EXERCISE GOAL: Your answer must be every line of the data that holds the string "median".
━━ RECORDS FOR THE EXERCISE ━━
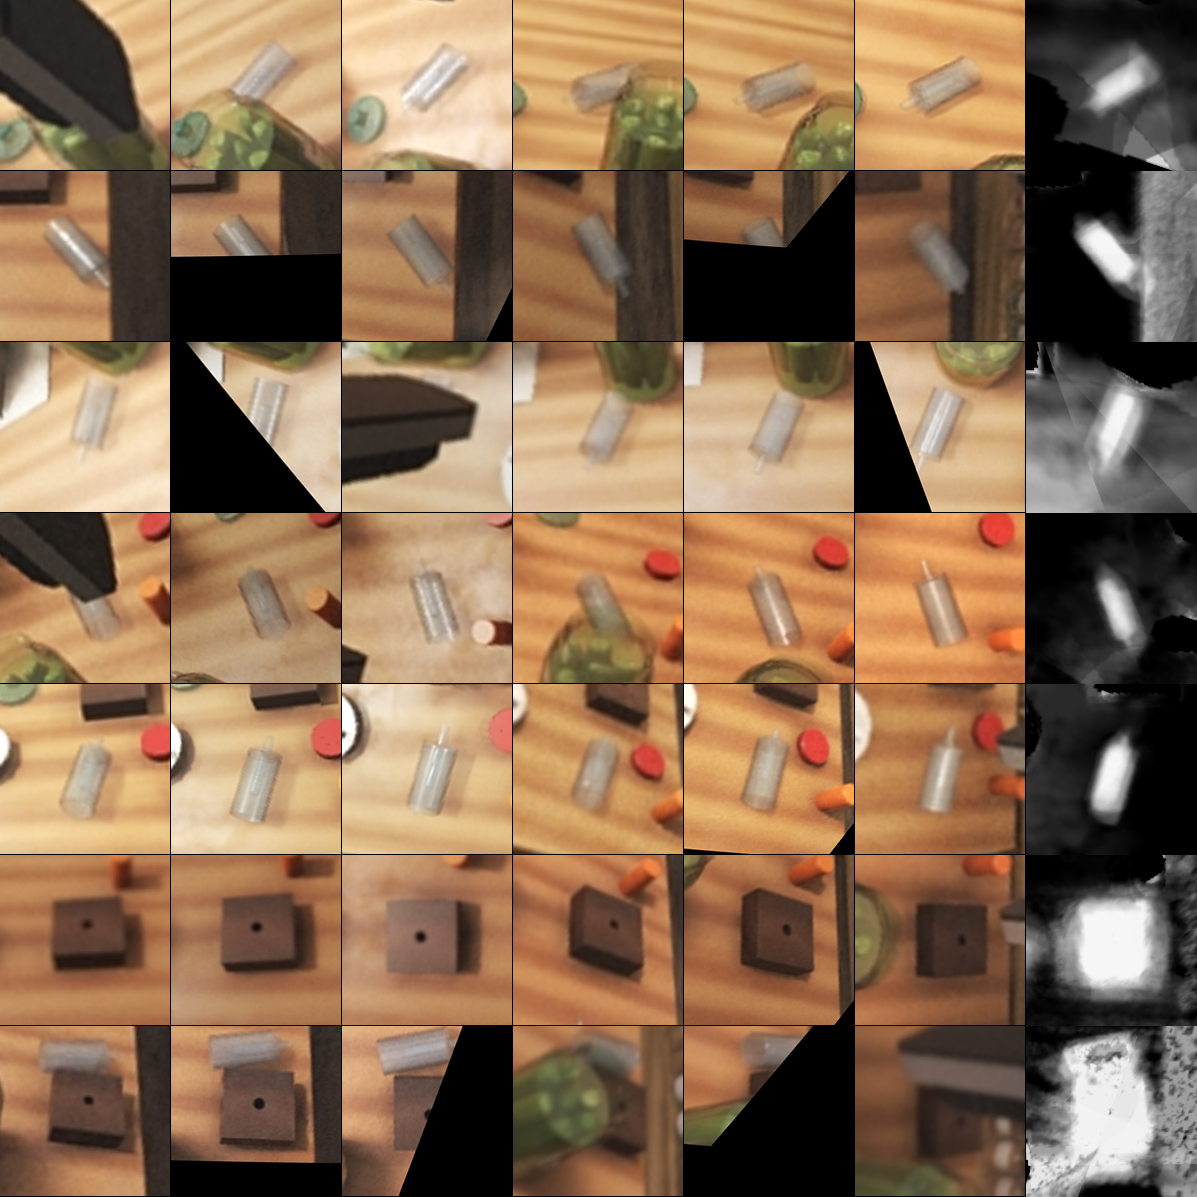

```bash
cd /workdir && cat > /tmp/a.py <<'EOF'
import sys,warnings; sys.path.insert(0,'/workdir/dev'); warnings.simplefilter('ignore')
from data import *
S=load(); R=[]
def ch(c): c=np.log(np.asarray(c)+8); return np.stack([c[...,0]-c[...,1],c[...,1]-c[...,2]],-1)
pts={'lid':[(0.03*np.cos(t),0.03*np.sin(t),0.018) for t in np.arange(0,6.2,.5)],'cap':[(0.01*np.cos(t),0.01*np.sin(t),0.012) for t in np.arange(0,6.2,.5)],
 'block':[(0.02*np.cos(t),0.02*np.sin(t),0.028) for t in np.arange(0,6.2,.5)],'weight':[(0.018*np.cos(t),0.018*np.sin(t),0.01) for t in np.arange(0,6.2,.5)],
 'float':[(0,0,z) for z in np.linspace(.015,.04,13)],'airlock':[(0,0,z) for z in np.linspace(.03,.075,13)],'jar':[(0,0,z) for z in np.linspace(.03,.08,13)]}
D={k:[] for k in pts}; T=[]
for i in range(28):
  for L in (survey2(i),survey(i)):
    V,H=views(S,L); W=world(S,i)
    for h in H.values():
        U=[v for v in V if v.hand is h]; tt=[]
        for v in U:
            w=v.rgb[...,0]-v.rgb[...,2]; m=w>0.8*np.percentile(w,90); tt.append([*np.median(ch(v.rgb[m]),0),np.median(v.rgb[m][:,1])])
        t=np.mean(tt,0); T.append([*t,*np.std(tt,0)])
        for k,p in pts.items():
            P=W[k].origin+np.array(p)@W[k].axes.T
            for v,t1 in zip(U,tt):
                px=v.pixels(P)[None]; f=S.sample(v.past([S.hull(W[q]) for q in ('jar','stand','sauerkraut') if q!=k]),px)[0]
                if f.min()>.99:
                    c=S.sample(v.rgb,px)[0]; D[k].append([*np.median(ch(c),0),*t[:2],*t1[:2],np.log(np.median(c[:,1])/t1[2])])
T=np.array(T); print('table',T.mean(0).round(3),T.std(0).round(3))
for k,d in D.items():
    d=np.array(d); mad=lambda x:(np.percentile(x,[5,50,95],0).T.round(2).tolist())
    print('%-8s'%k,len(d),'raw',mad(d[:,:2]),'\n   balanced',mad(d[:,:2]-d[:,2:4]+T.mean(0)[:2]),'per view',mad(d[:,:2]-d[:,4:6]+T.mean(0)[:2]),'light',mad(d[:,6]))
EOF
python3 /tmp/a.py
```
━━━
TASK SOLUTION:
            w=v.rgb[...,0]-v.rgb[...,2]; m=w>0.8*np.percentile(w,90); tt.append([*np.median(ch(v.rgb[m]),0),np.median(v.rgb[m][:,1])])
                    c=S.sample(v.rgb,px)[0]; D[k].append([*np.median(ch(c),0),*t[:2],*t1[:2],np.log(np.median(c[:,1])/t1[2])])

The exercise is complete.